Sang penyihir menatap sang raja dengan tegas. Gallius, setelah merenung sejenak, akhirnya mengangguk. “Baiklah. Aku akan melakukan sesuatu tentang anggaran. Aku serahkan putraku tercinta di tanganmu.”
Raja menundukkan kepalanya. Dalam acara-acara publik, seorang raja tidak boleh menundukkan kepalanya, tetapi ini adalah urusan yang tidak resmi. Gallius memohon kepada Gourley untuk menemukan putra kesayangannya.
Gourley, yang merasakan betapa raja peduli pada Callus, membungkuk dalam-dalam sebagai balasan dan berkata dengan tegas. “Serahkan saja padaku, Yang Mulia. Aku bersumpah padamu bahwa aku akan menemukan putramu.”
Kamus Terminologi IX
Laxus, Ibu Kota Kerajaan
Sebuah kota besar yang terletak di sebelah utara Kerajaan Ledyvia. Banyak orang tinggal di kota ini, dan distrik pedagang selalu ramai seperti festival.
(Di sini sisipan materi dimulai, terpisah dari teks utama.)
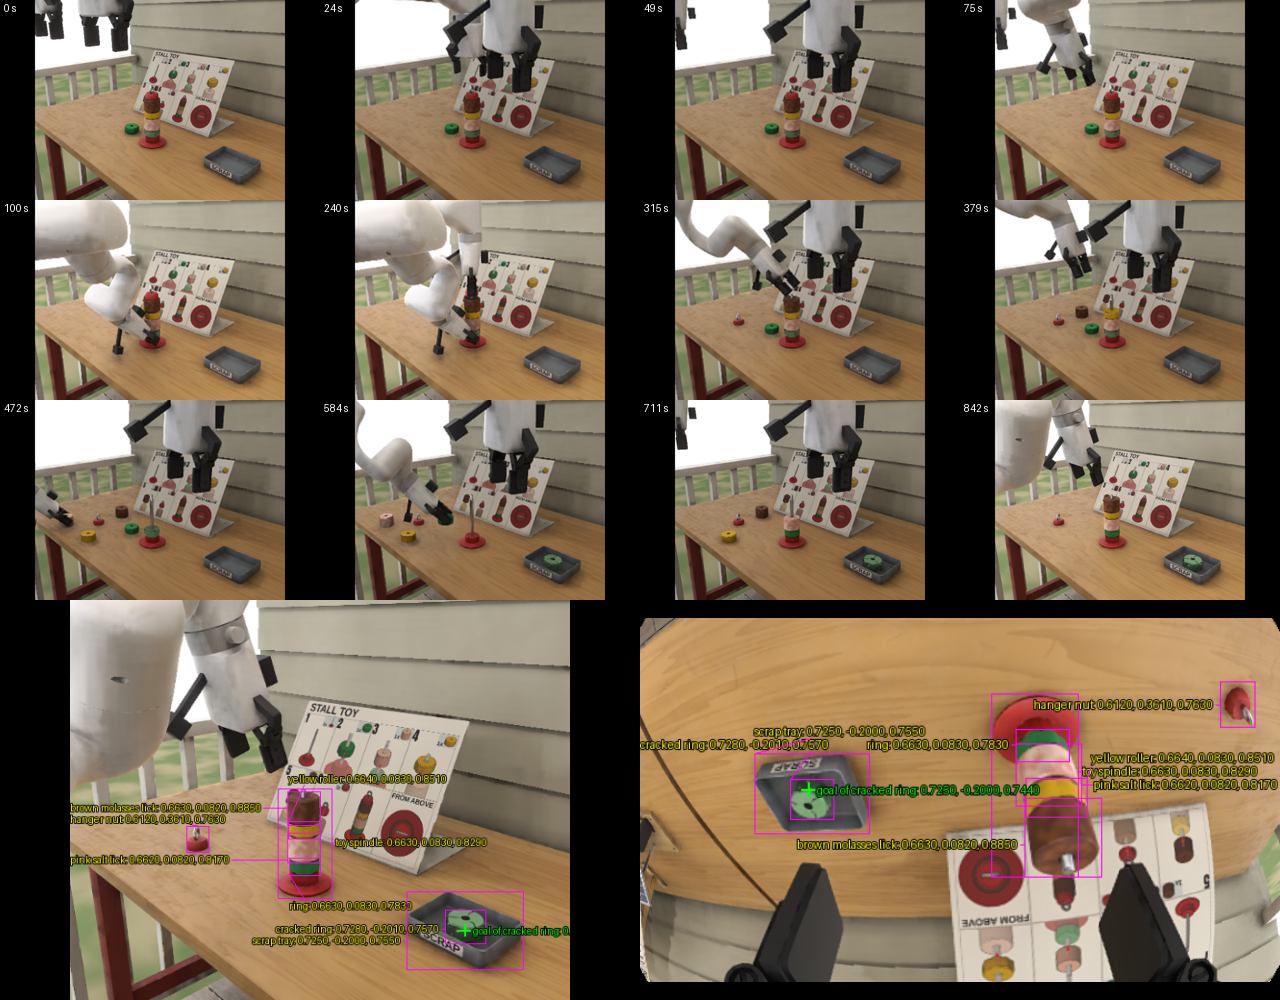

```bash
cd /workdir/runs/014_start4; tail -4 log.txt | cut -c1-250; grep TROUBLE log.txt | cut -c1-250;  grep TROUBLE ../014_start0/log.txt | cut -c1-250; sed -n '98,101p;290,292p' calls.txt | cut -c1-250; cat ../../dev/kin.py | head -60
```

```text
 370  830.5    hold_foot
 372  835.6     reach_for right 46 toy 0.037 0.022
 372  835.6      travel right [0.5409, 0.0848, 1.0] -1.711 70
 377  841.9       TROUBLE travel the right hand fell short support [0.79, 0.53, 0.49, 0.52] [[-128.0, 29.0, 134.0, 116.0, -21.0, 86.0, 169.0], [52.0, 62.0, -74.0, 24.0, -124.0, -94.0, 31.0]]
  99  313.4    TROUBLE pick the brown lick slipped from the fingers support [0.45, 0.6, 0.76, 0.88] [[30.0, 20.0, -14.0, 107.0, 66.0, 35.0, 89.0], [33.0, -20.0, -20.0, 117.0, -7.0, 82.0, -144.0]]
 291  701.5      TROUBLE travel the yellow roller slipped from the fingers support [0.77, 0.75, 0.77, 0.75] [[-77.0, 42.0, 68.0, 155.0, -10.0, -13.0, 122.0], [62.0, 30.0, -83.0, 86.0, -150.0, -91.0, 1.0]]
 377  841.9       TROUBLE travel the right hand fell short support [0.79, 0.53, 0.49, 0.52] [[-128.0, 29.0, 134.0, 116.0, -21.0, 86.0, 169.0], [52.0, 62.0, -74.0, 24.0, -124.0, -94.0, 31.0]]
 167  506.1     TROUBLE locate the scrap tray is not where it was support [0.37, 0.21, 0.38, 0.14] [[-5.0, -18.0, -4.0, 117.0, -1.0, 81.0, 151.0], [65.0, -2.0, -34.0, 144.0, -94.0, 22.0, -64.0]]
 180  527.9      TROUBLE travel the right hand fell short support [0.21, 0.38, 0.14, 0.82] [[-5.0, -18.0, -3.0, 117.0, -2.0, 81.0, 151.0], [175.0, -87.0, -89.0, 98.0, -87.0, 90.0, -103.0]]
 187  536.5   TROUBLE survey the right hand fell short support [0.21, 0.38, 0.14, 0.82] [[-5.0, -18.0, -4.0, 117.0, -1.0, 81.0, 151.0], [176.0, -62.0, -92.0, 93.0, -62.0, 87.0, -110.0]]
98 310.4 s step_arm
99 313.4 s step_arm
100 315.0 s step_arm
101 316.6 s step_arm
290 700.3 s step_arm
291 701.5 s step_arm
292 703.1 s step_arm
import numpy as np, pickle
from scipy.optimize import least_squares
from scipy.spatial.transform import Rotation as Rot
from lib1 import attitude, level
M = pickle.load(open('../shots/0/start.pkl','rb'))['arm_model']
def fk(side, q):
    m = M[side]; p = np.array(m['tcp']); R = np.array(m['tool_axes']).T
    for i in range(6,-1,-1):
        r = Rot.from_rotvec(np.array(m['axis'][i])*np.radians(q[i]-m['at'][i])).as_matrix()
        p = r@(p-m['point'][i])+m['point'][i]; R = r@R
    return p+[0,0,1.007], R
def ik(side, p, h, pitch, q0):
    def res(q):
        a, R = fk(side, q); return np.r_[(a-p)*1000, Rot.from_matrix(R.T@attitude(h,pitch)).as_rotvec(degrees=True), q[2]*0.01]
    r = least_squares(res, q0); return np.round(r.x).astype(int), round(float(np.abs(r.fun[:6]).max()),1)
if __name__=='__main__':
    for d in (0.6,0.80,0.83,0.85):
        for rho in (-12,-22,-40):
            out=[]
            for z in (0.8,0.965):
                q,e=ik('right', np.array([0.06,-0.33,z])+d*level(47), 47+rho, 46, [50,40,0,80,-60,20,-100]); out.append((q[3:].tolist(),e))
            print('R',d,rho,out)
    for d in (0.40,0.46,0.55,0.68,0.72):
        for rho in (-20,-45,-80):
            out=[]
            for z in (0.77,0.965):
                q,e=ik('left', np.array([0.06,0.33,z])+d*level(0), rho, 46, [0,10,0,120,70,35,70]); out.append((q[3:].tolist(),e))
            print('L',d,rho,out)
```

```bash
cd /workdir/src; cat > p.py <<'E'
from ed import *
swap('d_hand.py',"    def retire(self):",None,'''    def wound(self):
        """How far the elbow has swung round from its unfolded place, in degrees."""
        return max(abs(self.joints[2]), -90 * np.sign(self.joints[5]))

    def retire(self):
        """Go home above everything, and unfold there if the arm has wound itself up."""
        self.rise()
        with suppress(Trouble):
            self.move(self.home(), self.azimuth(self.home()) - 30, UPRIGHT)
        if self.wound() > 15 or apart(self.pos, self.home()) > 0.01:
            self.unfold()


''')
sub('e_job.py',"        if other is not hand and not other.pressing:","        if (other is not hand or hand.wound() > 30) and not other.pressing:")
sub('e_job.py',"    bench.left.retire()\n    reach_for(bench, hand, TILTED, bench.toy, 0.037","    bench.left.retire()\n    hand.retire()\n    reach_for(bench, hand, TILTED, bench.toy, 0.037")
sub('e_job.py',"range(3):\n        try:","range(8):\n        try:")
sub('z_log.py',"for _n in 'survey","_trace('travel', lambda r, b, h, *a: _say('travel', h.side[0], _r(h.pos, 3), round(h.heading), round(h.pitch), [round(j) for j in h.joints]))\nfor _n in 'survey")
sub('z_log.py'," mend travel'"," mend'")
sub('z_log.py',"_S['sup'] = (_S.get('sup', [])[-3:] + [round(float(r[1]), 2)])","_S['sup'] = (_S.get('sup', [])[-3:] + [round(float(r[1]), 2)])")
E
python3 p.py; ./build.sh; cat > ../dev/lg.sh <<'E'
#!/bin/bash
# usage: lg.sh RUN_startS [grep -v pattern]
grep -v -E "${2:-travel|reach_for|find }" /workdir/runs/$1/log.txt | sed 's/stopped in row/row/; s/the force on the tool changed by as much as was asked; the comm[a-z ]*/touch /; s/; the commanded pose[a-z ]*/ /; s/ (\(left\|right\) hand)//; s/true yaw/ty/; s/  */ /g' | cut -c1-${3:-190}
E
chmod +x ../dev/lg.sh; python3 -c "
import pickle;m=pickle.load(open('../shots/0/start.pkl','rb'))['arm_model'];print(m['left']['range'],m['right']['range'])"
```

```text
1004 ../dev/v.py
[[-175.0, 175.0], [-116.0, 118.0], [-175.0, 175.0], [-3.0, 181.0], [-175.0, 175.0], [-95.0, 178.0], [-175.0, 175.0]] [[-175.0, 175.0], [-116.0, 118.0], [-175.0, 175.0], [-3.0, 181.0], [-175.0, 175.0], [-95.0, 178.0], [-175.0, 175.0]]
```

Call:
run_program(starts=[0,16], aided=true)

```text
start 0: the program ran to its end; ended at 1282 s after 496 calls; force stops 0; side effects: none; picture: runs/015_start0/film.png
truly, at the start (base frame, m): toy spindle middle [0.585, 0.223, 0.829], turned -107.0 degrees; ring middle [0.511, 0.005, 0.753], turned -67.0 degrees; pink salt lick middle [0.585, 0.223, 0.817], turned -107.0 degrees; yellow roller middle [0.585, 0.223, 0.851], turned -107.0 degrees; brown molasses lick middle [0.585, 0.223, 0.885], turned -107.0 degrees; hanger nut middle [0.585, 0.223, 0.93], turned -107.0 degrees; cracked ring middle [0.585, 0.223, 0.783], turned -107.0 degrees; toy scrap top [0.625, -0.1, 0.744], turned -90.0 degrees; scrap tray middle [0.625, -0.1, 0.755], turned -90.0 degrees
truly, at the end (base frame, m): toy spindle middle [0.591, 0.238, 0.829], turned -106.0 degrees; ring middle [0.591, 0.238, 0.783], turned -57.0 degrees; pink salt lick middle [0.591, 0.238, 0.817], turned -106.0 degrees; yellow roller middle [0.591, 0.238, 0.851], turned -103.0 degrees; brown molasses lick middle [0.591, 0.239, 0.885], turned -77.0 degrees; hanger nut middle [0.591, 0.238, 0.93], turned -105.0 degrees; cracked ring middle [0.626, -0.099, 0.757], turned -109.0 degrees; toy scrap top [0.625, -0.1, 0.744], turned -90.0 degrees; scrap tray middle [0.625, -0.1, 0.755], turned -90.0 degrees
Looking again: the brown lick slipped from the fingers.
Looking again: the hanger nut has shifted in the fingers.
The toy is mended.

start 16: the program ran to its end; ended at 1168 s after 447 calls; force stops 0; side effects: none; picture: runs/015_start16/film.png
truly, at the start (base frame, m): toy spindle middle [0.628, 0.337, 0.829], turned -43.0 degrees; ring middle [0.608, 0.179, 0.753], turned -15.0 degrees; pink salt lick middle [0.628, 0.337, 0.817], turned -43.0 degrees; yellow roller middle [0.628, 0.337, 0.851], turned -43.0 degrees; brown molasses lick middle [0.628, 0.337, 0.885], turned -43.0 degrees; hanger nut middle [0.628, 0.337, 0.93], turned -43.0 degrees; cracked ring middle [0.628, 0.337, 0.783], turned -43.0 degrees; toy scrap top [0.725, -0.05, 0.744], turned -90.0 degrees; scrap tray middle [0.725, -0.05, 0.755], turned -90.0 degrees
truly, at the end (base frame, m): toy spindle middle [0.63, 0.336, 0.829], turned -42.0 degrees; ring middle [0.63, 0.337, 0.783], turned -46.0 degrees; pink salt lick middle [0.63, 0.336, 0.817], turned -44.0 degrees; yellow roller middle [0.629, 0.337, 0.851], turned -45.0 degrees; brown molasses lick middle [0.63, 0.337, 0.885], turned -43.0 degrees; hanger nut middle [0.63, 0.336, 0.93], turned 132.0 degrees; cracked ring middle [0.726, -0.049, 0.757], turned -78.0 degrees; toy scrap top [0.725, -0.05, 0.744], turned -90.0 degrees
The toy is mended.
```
Di sebelah timur terdapat fasilitas pendidikan terbesar di benua ini, Lemitizia, Akademi Sihir. Akademi ini menghasilkan banyak siswa yang luar biasa setiap tahunnya.
Nama ibu kota kerajaan tersebut konon diambil dari nama Arth Leditzweissen, mitra pendiri kerajaan yang melesat di medan perang.
Makhluk Jahat
Organisme yang terbuat dari energi magis gelap.
Kebanyakan dari mereka tidak memiliki kemampuan unik, tetapi mereka sangat kuat dan sulit dibunuh tanpa sihir cahaya, yang merupakan kelemahan mereka.
Makhluk yang kuat memiliki kemampuan untuk mengubah tubuh mereka secara bebas, sementara yang lain dapat membangkitkan kemampuan yang unik.
Mereka yang lahir dari kegelapan secara naluriah akan bernafsu terhadap penderitaan orang lain. Mereka tidak memiliki konsep baik atau jahat; mereka hanya bisa membenci dan menyiksa makhluk hidup lainnya.